Treacherous Temptations(49)



“I suppose you are right, but you are much changed, Hadley.” Her lips pursed in a show of disappointment. “You have grown selfish. Once you might have shared your pleasure.”

“I only act with the discretion you seem to lack. You pay too little heed to servants. They are neither blind, deaf, nor dumb. Scandals are nurtured and spread below stairs. It would behoove you to remember that. Moreover, you would act with unseemly haste. I must make proper arrangements or all will surely go afoul.”

“But you must do it now!” Barbara insisted. “Before Sir Richard can contract an alliance with another. He plans to do so tomorrow night. He’s already prepared the contracts and only awaits the signature of the one he chooses.”

“Nevertheless, if a contract is signed tomorrow eve, they will do nothing more than congratulate themselves with much drink. If Sir Richard insists on a hasty union, you must stall them for a time. Claim her flux indisposes her. That excuse will put off the eager groom for half a fortnight for a certainty.”

“We don’t have half a fortnight!”

“No. We do not,” he agreed. “But I will need at least a day or two to take care of urgent business.” Like getting Mary the hell out of Barbara’s clutches. The sheer depths of her depravity had taken him by surprise, even after all this time.

“What can be more pressing than this?”

“How about leaving the country with a whole skin?” he suggested with a steely stare.

“What do you mean?” she asked, penciled brows raised.

“You know what kind of activities I have been involved in. Do you not understand the risk I take by crossing Sir Richard?”

“But once out of the country—”

“Getting out undetected is precisely the issue, Barbara. Do you honestly think I am the only man involved in the games? Sir Richard has eyes and ears in diverse places. I must take extreme care or he will surely have me imprisoned…or worse. As I said, I need a bit of time. But I will go to the girl this night and see the deed done.” He extended his hand, palm up. “The key, if you will?”

Barbara dangled it from her fingers. “You will report to me when it is finished?”

He snatched it from her with a scowl. “I see no need to share the details, but I will inform you when my plans are solidified.”

He could feel Barbara’s suspicions and jealousy. It filled him with an urgency to get Mary away to someplace safe, someplace they could begin a life together, and where he could forget his guilt, bury his shame-filled past, and start anew.



Barbara poured herself a drink and downed it on a swallow, incredulous that she’d lost him. She who had always had her pick of men, who had teased and tormented and left scores of them begging to grace her bed, had lost Hadley! Of all the men she had known, Hadley had been the best. He knew how to read a woman’s most intimate thoughts, how to evoke her most salacious desires, how to make her scream with rapture. He had been the perfect lover because she had taught him everything he knew. The knowledge that she had lost him to that coarse little slut, made every pore seethe with jealous rage.

Even worse was his deception.
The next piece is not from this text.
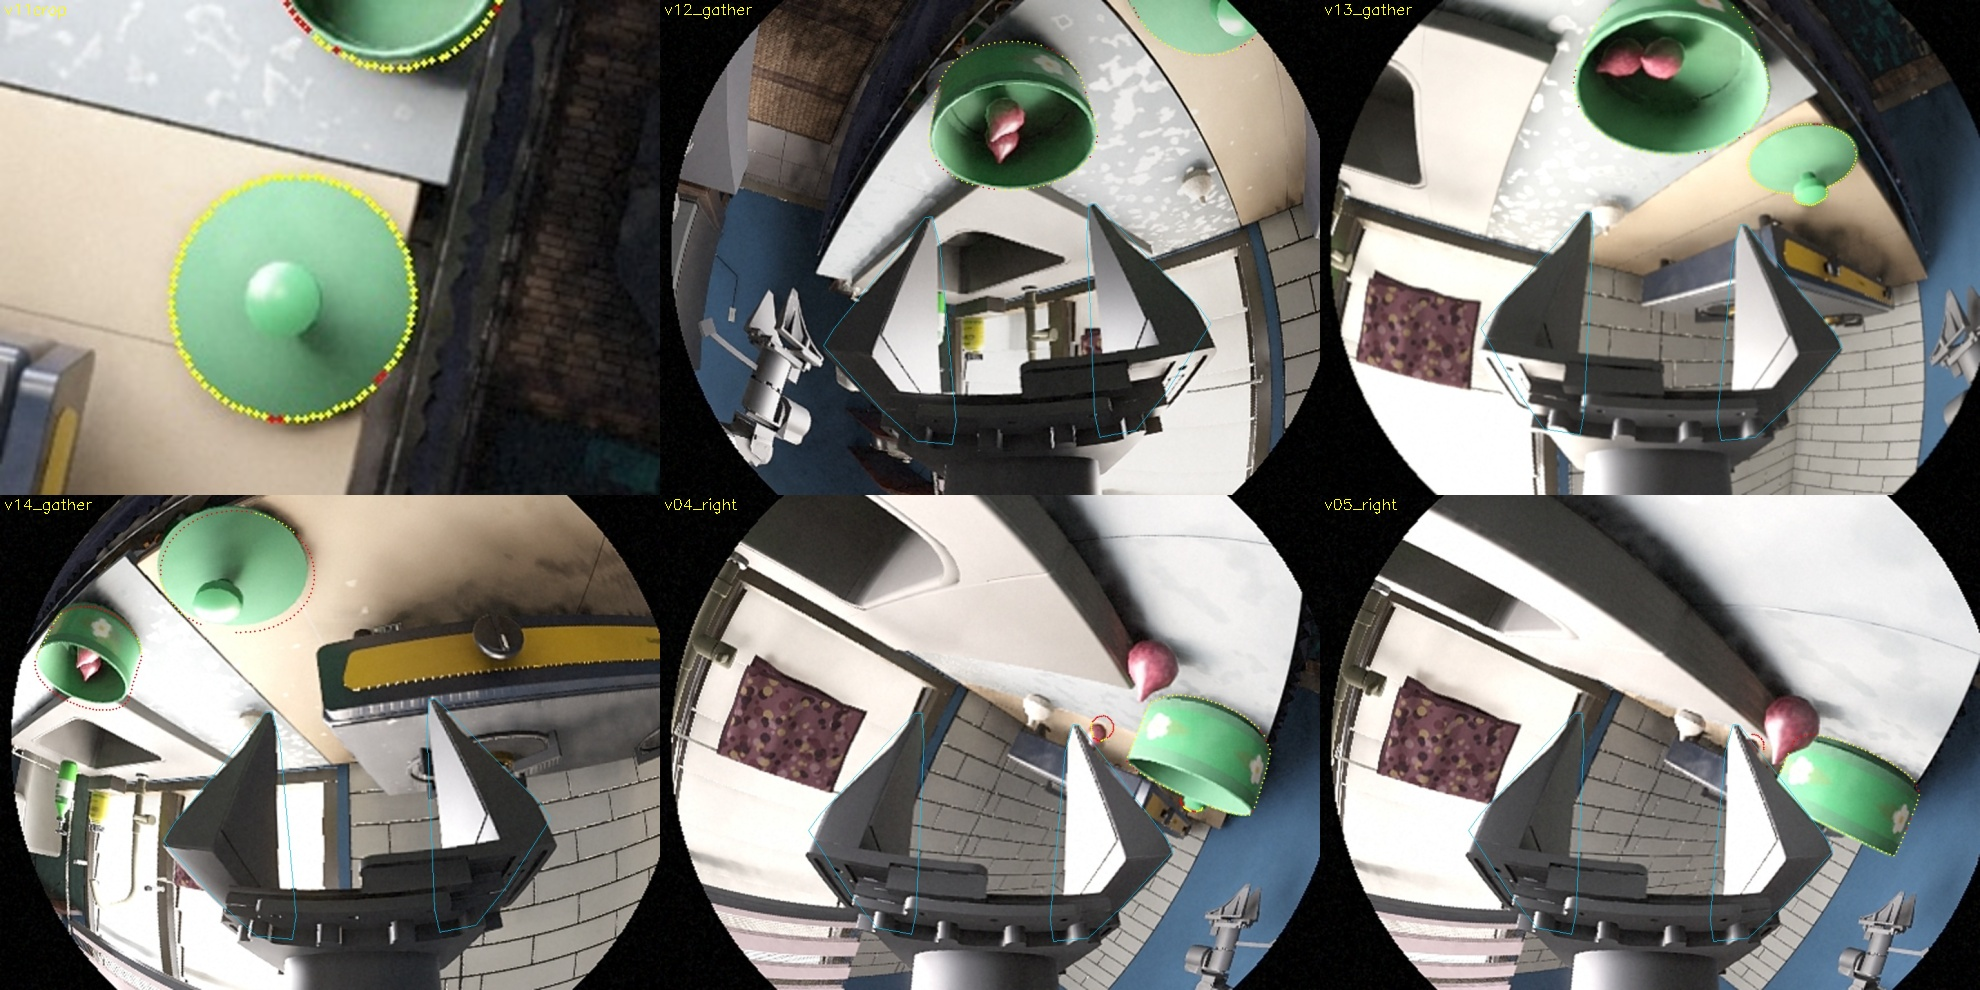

As soon as she’d laid eyes on Mary, she’d known something was amiss. The little baggage thought herself so clever, but Barbara could smell the deception in the air. It was, after all, a most familiar perfume. Either she or Hadley was lying, or perhaps both. If he hadn’t f*cked her already, he certainly would tonight. And then he would spirit her away at the earliest opportunity.

Though he tried to conceal it, he had betrayed himself with his protective display where Mary was concerned, as if he sought to position himself between them. It was also clear he had no intention of sharing. He intended to keep both the girl and her money for himself…a betrayal she would not tolerate. After all she had done for him? She would make that lying, manipulating whoreson pay dearly for his treachery and greed. She would make them both pay!

How delightful.

How titillating.

Consumed with delicious visions of vengeance, Barbara penned her first missive to a private address in Bloomsbury, and then a second note to Sir Richard. Then, not wishing to waste even a moment waiting for her coach to be put to, Barbara called for her sedan chair, directing it to the Houses of Parliament where she dispatched her running footman with her urgent message.

Sir Richard came to her chair with a scowl. “What the devil is so pressing that you would call me away from my duties, Barbara?”

“There’s something afoot, Sir Richard. Both Mary and Hadley are playing exceedingly coy. I can only surmise that they are planning an elopement.”

“The hell you say!”

“Hadley is in need of an heiress and intends to steal her right out from under your nose. He will secrete her out of the country, just mark my word!”

“But you called him here for precisely that purpose, didn’t you, Barbara? To claim her fortune? But now he would abscond and cut you out, eh? Is that it?”

She pouted. “But how can you even think such a thing? I have always been devoutly loyal to you. I even keep the girl under lock and key, but I doubt that will suffice should Hadley decide to whisk her off.”

“He won’t succeed,” Sir Richard replied. “I advised him to return to Rome. I even warned him what would transpire if he defied me. Now he will suffer the consequences.”